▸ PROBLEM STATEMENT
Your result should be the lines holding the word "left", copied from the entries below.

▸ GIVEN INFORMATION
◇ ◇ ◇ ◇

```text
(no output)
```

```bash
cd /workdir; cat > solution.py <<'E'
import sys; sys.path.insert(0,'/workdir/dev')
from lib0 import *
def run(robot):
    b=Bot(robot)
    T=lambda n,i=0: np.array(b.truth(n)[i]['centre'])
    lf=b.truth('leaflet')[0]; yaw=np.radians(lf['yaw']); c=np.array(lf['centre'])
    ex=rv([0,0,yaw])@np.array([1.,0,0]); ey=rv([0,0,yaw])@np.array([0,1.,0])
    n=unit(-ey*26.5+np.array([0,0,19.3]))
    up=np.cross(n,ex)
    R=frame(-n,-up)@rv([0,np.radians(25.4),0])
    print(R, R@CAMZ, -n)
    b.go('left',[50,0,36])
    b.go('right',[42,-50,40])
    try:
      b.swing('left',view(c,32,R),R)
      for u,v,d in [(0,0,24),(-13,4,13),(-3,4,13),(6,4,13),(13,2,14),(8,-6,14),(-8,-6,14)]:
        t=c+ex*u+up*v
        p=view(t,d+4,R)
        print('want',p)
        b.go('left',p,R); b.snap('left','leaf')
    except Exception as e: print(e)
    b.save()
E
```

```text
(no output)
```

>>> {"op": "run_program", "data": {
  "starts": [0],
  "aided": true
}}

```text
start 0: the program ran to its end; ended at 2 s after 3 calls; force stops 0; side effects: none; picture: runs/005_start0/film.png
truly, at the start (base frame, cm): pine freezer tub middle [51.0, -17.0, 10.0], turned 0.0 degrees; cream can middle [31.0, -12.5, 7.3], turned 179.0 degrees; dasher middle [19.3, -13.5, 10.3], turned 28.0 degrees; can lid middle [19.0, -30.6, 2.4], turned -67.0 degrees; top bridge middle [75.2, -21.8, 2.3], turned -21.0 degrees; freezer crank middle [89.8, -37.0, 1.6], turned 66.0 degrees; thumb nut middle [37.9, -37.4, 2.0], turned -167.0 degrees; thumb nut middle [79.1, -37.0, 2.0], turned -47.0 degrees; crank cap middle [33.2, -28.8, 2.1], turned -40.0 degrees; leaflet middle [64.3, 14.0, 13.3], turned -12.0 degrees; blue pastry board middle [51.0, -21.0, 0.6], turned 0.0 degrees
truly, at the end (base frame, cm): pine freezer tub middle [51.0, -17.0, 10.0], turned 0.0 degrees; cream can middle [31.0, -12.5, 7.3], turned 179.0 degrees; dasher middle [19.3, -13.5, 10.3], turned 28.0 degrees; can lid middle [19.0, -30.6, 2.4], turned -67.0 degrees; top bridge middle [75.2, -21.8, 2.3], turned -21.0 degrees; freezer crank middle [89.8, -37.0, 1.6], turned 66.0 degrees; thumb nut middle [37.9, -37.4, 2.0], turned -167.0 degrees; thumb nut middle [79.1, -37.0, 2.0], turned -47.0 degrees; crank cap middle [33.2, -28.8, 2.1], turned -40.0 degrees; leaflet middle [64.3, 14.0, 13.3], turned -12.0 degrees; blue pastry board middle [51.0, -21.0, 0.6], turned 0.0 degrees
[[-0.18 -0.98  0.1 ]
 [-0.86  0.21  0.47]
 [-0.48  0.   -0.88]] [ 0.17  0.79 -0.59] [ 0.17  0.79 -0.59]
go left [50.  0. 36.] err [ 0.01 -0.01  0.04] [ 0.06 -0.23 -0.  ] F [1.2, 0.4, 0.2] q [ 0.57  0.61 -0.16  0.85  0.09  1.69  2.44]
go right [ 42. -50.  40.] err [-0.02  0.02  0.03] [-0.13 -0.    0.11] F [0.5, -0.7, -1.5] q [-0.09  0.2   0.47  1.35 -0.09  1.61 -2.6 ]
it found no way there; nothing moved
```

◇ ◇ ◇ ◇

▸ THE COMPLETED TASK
    b.go('left',[50,0,36])
      b.swing('left',view(c,32,R),R)
        b.go('left',p,R); b.snap('left','leaf')
go left [50.  0. 36.] err [ 0.01 -0.01  0.04] [ 0.06 -0.23 -0.  ] F [1.2, 0.4, 0.2] q [ 0.57  0.61 -0.16  0.85  0.09  1.69  2.44]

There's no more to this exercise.